While playing a board game and developing a life-saving therapy are significantly different endeavors, I’d argue RISK is still a great illustration of the current challenges and future opportunities facing the mRNA therapeutics space — as long as companies take the necessary time upfront on their CMC strategy. RISK’s instruction booklet puts it best: “Unlike most games, RISK demands careful planning before you actually start to play. The initial army placement sets the stage for the battles you’ll fight later on.” I dare say this phrase concisely sums up the central challenge facing the nascent mRNA therapeutics industry. There are a lot of pieces of the development puzzle that must be put in place early on. Whether it be understanding the mRNA analytically during the drug discovery phase, carefully evaluating the quality and impact of the raw materials being used, and homing in more carefully on IVT parameters to streamline downstream purification, there’s a heavy emphasis on preparation.

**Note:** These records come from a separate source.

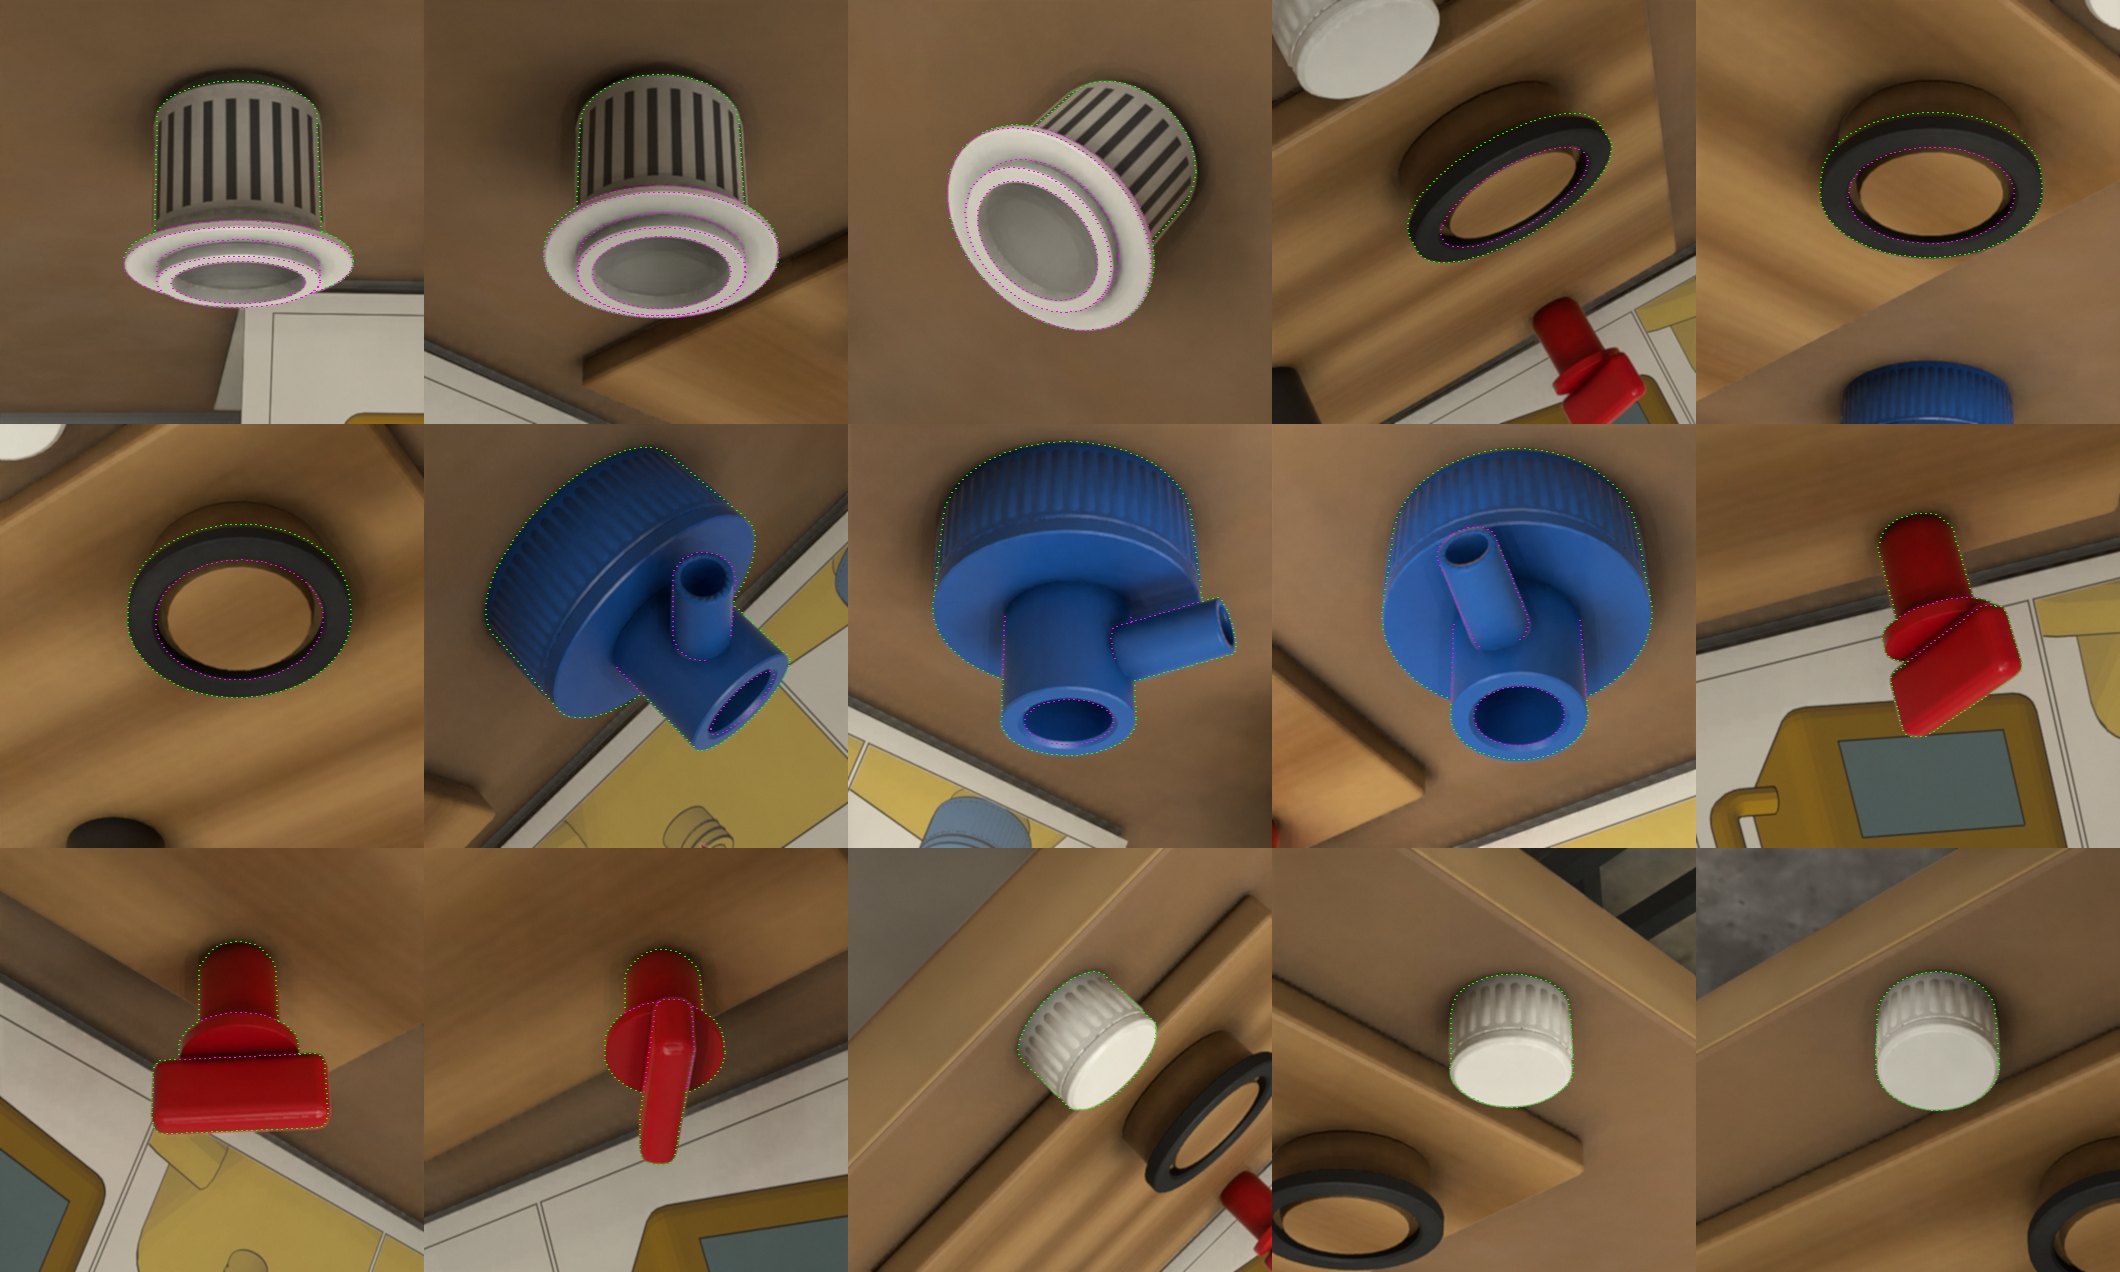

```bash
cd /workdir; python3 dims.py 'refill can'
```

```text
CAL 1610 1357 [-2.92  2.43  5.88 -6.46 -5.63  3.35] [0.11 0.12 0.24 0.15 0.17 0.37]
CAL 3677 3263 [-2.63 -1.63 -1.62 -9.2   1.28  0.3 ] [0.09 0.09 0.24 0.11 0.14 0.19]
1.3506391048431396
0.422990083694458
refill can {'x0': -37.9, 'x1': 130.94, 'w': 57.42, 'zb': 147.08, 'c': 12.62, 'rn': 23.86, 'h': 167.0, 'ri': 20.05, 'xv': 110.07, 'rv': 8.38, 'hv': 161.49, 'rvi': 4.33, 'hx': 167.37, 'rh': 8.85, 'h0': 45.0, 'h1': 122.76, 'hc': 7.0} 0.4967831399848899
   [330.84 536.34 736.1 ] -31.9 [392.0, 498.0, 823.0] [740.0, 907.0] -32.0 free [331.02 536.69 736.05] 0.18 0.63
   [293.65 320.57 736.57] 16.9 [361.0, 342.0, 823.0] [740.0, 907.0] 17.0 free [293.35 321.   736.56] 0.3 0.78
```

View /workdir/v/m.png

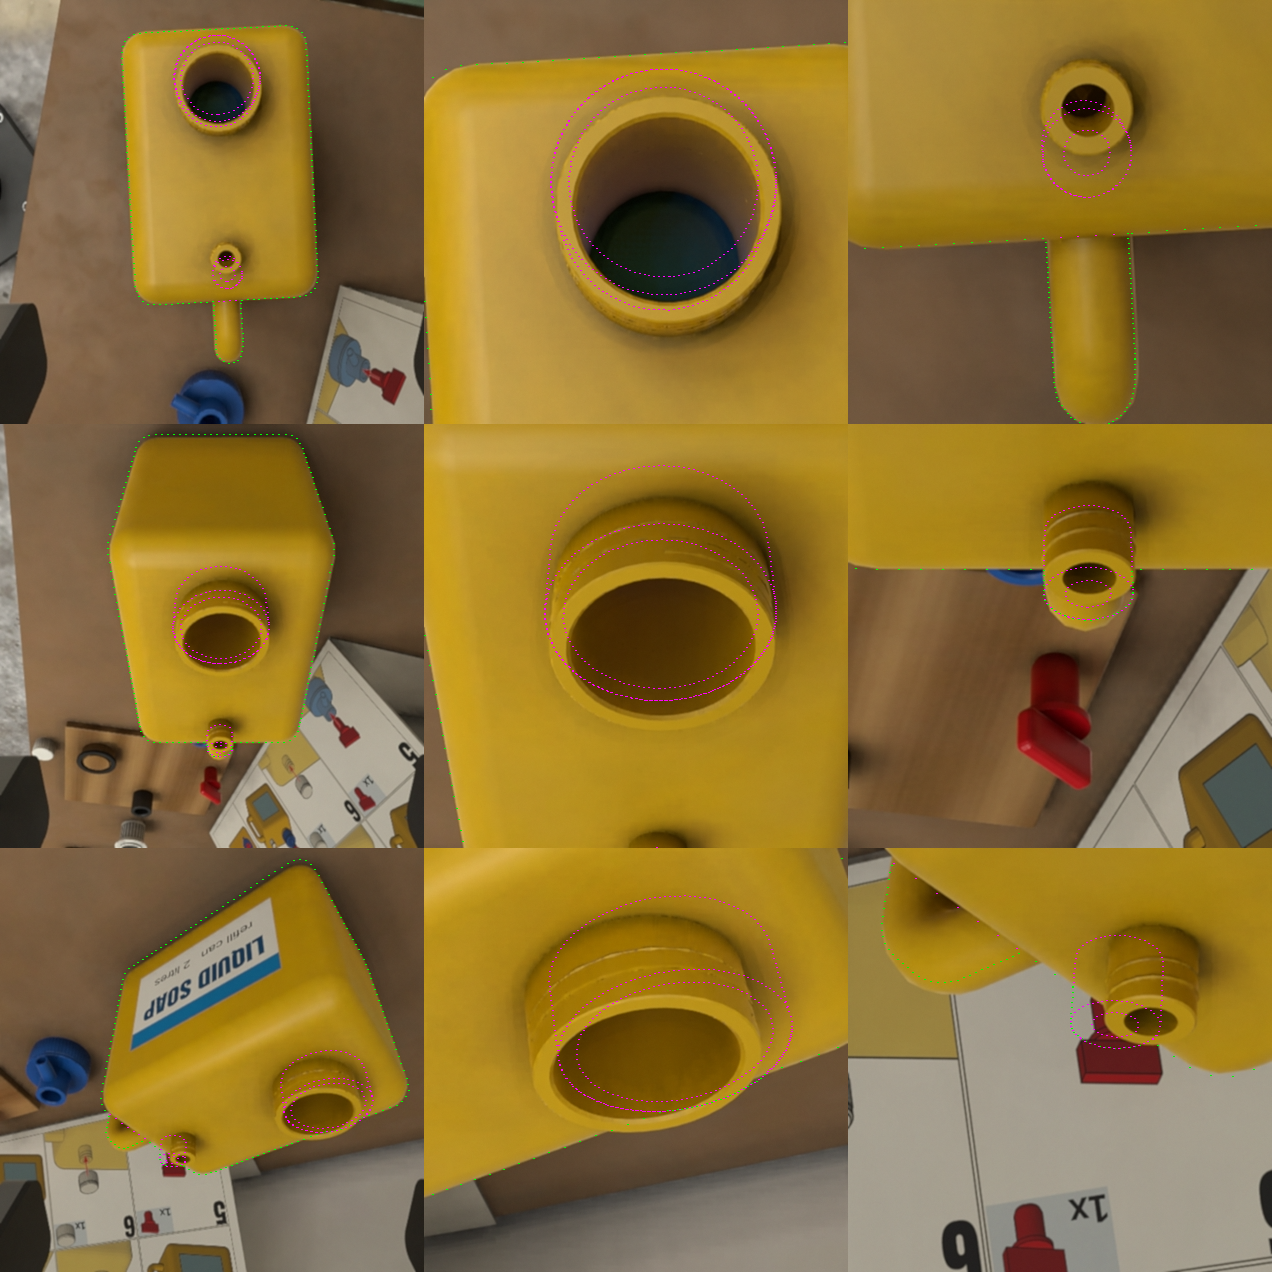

It will likely be some time before the mRNA space — much like RISK players with their continent theories — have a playbook prescribing the smartest CMC moves. However, we do know this: the most successful RISK player is the one who has the greatest control over the gameboard. The same can also be said of mRNA companies establishing their manufacturing platforms across the world. The mRNA winners will be the ones that can demonstrate to regulators that they have well-controlled, consistent, and high-quality therapy and a CMC strategy to keep it that way, regardless of how the market moves.